Barber v Somerset County Council [2004] IRLR 475


The House of Lords has approved the practical guidance on determining the scope of the employer’s duty to prevent occupational stress set out by the Court of Appeal in Sutherland v Hatton [2002] IRLR 263. But while that guidance ‘is a valuable contribution to the development of the law’, it certainly does not have anything approaching statutory force.


Each case must inevitably depend on its own facts. The House of Lords also said that the best statement of general principle remains that in Stokes v Guest Keen & Nettlefold (Bolts and Nuts) Ltd [1968] 1 WLR 1776 - namely, that ‘the overall test is still the conduct of the reasonable and prudent employer taking positive thought for the safety of his workers in the light of what he knows or ought to know’.


Disability


Hewett v Motorola Ltd [2004] IRLR 545


A tribunal decided that an applicant was not protected by the Disability Discrimination Act 1995, because his long-term impairment, Asperger’s Syndrome, did not have an adverse effect on his ability to ‘understand’. The EAT allowed an appeal.


Ability to understand, for the purposes of paragraph 4(1)(g) of schedule 1 to the Act, is not limited simply to an ability to understand information, knowledge or instructions. A broad approach to the concept of understanding should be taken. There was clear evidence regarding the applicant’s difficulties in understanding the more subtle aspects of human interaction and so the case was remitted to determine whether the adverse effect of the impairment was substantial.


Swift v Chief Constable of Wiltshire Constabulary [2004] IRLR 540


A civilian police worker claimed to have been bullied at work. She asked that she should not have to work alongside the alleged bullies but was rostered to overlap with them on several occasions.


She complained of disability discrimination, contending that her employers had failed to make reasonable adjustments to her shift pattern. A preliminary issue was whether she was ‘disabled’ within the statutory definition. It was conceded that she had a recognised psychiatric condition, namely, ‘moderately severe adjustment reaction with predominant symptoms of low mood and anxiety’ for a period of more than one year. A psychiatrist said that during that period there was a substantial and long-term effect on her ability to carry out normal day-to-day activities, in that her memory and concentration were affected.
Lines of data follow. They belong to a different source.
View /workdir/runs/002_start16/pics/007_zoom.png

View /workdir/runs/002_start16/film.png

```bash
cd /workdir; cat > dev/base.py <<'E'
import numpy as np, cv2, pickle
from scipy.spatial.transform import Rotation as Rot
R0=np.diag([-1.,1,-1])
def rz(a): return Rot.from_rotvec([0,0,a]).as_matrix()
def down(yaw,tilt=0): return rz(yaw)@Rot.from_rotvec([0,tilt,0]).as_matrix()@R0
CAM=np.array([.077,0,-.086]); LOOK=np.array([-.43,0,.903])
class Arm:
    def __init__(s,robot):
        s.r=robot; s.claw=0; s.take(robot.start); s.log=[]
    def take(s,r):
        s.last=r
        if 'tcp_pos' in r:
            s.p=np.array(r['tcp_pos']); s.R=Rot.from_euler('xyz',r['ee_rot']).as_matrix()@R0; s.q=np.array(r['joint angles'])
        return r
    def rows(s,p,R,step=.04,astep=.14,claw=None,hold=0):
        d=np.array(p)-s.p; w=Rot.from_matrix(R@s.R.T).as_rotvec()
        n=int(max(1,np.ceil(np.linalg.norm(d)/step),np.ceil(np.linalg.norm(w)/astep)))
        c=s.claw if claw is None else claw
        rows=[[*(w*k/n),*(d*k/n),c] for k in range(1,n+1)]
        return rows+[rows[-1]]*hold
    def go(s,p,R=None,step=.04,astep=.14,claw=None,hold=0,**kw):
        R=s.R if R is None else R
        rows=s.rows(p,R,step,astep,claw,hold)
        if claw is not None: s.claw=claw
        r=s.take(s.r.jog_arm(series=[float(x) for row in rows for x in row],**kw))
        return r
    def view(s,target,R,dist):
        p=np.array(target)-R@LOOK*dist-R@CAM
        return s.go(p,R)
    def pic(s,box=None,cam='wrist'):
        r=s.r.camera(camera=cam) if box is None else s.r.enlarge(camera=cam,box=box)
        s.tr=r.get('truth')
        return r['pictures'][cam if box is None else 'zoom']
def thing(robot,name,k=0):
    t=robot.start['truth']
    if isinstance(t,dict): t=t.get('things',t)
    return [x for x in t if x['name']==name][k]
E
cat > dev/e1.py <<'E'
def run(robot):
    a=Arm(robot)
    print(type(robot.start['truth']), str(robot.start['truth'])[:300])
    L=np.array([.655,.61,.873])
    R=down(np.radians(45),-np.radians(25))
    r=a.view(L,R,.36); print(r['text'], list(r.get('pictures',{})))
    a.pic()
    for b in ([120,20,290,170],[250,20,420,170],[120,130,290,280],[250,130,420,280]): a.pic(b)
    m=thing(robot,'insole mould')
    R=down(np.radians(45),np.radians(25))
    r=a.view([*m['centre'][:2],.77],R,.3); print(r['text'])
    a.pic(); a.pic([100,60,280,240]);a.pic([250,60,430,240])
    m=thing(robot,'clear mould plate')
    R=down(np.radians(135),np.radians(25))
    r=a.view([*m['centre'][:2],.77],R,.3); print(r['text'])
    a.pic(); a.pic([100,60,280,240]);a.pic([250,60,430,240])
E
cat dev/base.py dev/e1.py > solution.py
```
But those substantial adverse effects were not present later, even though she had intermittent panic attacks and although he took the view that her symptoms would return to the point of ‘impairment’ if she had to work with the alleged bullies.


She argued that she fell within the definition of someone with a ‘recurring condition’ within paragraph 2(2) of schedule 1 to the Act. A tribunal dismissed her complaint and the EAT rejected an appeal.


The question for a tribunal is whether the substantial adverse effect is likely to recur, not whether the illness is likely to recur. In this case, the tribunal was entitled to find that an occasional panic attack or consequent sleepless night did not necessarily have a substantial effect on the applicant’s ability to carry out normal day-to-day activities.